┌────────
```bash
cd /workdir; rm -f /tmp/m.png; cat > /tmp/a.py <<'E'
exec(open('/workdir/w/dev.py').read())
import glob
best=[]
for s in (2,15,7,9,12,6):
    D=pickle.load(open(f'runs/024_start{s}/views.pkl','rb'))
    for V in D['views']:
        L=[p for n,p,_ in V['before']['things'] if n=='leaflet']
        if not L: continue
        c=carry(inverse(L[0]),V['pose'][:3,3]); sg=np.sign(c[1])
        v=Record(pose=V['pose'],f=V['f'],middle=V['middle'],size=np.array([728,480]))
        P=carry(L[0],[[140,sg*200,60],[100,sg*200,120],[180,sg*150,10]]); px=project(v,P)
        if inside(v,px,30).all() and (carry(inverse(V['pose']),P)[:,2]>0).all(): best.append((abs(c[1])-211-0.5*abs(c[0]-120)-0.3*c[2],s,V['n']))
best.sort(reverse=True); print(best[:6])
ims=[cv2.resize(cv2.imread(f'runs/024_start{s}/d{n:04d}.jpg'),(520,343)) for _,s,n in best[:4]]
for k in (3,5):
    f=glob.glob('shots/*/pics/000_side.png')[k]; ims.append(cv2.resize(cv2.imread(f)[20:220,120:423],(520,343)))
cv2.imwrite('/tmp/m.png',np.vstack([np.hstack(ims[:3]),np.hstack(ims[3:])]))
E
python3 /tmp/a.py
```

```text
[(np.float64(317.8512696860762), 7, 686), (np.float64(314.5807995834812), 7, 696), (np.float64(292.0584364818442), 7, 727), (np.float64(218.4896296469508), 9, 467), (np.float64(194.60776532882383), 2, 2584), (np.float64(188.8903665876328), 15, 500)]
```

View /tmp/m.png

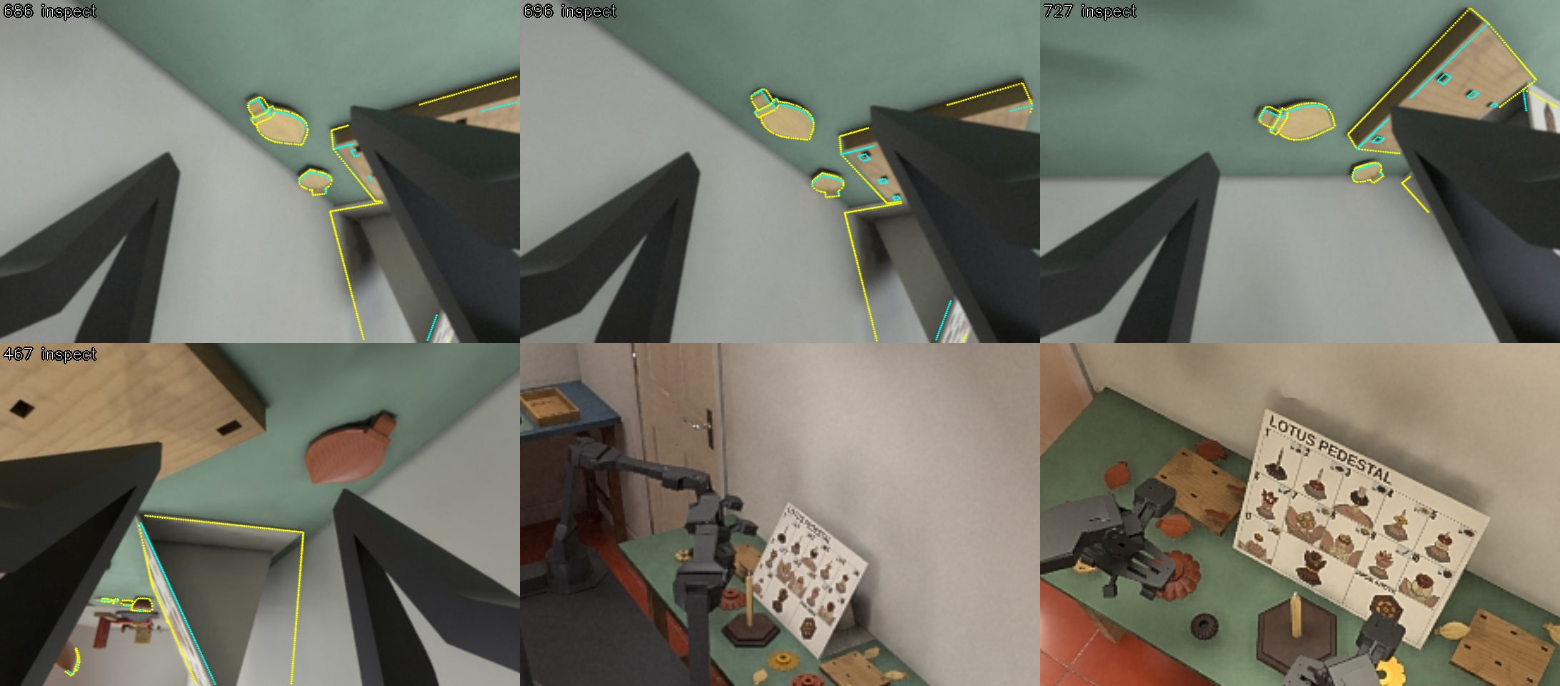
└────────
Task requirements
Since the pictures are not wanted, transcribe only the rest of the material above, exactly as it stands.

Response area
```bash
cd /workdir; rm -f /tmp/m.png; cat > /tmp/a.py <<'E'
exec(open('/workdir/w/dev.py').read())
import glob
best=[]
for s in (2,15,7,9,12,6):
    D=pickle.load(open(f'runs/024_start{s}/views.pkl','rb'))
    for V in D['views']:
        L=[p for n,p,_ in V['before']['things'] if n=='leaflet']
        if not L: continue
        c=carry(inverse(L[0]),V['pose'][:3,3]); sg=np.sign(c[1])
        v=Record(pose=V['pose'],f=V['f'],middle=V['middle'],size=np.array([728,480]))
        P=carry(L[0],[[140,sg*200,60],[100,sg*200,120],[180,sg*150,10]]); px=project(v,P)
        if inside(v,px,30).all() and (carry(inverse(V['pose']),P)[:,2]>0).all(): best.append((abs(c[1])-211-0.5*abs(c[0]-120)-0.3*c[2],s,V['n']))
best.sort(reverse=True); print(best[:6])
ims=[cv2.resize(cv2.imread(f'runs/024_start{s}/d{n:04d}.jpg'),(520,343)) for _,s,n in best[:4]]
for k in (3,5):
    f=glob.glob('shots/*/pics/000_side.png')[k]; ims.append(cv2.resize(cv2.imread(f)[20:220,120:423],(520,343)))
cv2.imwrite('/tmp/m.png',np.vstack([np.hstack(ims[:3]),np.hstack(ims[3:])]))
E
python3 /tmp/a.py
```

```text
[(np.float64(317.8512696860762), 7, 686), (np.float64(314.5807995834812), 7, 696), (np.float64(292.0584364818442), 7, 727), (np.float64(218.4896296469508), 9, 467), (np.float64(194.60776532882383), 2, 2584), (np.float64(188.8903665876328), 15, 500)]
```

View /tmp/m.png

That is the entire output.